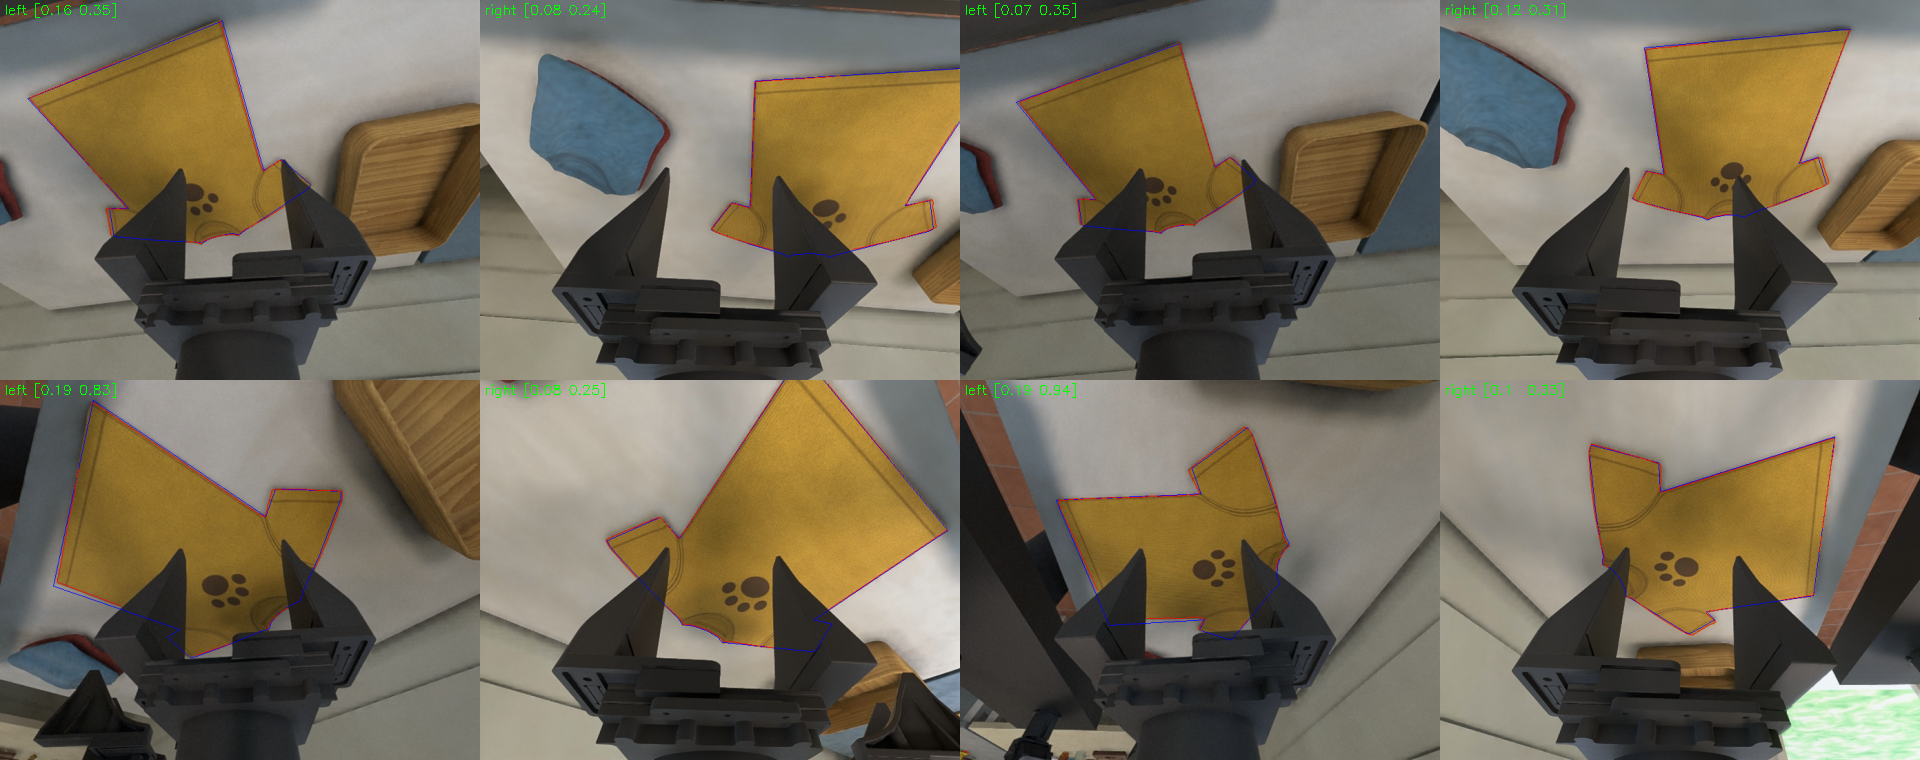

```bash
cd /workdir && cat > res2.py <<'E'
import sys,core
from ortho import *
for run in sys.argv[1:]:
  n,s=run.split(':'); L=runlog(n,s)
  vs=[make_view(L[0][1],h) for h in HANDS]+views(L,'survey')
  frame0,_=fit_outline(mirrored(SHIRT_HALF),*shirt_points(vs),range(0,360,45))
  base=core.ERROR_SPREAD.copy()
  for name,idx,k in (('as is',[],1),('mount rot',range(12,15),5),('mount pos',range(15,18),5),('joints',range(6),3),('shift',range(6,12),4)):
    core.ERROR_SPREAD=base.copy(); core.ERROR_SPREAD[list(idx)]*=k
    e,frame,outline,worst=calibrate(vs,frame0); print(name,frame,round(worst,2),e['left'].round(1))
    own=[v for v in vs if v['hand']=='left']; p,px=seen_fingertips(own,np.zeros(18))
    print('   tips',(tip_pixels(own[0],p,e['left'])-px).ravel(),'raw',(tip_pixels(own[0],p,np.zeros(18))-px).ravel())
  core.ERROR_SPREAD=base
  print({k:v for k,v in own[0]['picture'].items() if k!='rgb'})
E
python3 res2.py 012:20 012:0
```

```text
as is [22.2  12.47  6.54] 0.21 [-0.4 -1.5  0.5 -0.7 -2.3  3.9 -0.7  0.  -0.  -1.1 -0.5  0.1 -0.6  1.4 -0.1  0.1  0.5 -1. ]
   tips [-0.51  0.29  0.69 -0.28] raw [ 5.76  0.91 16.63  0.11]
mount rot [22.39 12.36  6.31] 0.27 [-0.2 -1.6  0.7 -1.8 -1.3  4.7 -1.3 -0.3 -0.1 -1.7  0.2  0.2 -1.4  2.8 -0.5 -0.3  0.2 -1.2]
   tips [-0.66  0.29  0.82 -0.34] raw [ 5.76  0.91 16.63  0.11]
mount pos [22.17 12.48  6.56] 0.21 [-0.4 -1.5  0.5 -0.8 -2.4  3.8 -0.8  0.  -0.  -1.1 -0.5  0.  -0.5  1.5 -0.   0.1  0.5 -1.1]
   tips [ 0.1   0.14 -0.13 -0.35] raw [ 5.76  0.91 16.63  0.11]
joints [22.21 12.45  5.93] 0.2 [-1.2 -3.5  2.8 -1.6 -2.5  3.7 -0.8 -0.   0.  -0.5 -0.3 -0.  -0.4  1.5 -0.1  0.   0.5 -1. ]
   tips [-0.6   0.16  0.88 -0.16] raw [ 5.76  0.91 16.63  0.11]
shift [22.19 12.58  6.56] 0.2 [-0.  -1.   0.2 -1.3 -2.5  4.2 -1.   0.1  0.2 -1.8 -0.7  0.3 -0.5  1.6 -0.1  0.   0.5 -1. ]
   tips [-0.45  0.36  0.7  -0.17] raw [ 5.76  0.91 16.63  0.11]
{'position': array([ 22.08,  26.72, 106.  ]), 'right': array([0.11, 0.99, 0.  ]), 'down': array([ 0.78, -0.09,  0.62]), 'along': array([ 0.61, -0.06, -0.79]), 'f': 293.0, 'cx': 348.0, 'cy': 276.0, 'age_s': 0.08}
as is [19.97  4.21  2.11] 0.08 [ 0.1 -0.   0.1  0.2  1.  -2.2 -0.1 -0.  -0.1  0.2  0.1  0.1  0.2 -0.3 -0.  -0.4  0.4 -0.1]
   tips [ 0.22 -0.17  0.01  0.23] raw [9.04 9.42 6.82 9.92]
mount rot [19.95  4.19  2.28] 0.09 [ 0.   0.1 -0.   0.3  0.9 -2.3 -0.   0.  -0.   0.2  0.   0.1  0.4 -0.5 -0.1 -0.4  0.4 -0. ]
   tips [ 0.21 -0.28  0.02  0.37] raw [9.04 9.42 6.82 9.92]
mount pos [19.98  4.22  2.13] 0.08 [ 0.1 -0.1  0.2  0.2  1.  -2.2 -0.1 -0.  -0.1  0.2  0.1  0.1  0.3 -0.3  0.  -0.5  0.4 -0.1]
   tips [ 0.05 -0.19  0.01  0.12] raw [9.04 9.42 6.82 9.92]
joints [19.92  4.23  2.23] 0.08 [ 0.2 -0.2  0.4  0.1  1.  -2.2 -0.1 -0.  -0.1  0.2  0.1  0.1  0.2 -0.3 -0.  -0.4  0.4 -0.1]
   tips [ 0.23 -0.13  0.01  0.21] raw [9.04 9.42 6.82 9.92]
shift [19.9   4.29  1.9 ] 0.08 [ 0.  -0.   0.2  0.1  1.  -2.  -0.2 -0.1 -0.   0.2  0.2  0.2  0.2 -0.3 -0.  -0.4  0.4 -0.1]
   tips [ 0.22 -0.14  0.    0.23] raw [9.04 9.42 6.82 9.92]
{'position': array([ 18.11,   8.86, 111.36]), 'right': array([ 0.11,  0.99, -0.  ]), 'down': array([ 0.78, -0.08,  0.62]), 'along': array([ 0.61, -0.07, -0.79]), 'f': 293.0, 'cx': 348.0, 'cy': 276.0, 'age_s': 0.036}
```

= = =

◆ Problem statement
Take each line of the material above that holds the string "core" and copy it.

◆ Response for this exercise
import sys,core
  base=core.ERROR_SPREAD.copy()
    core.ERROR_SPREAD=base.copy(); core.ERROR_SPREAD[list(idx)]*=k
  core.ERROR_SPREAD=base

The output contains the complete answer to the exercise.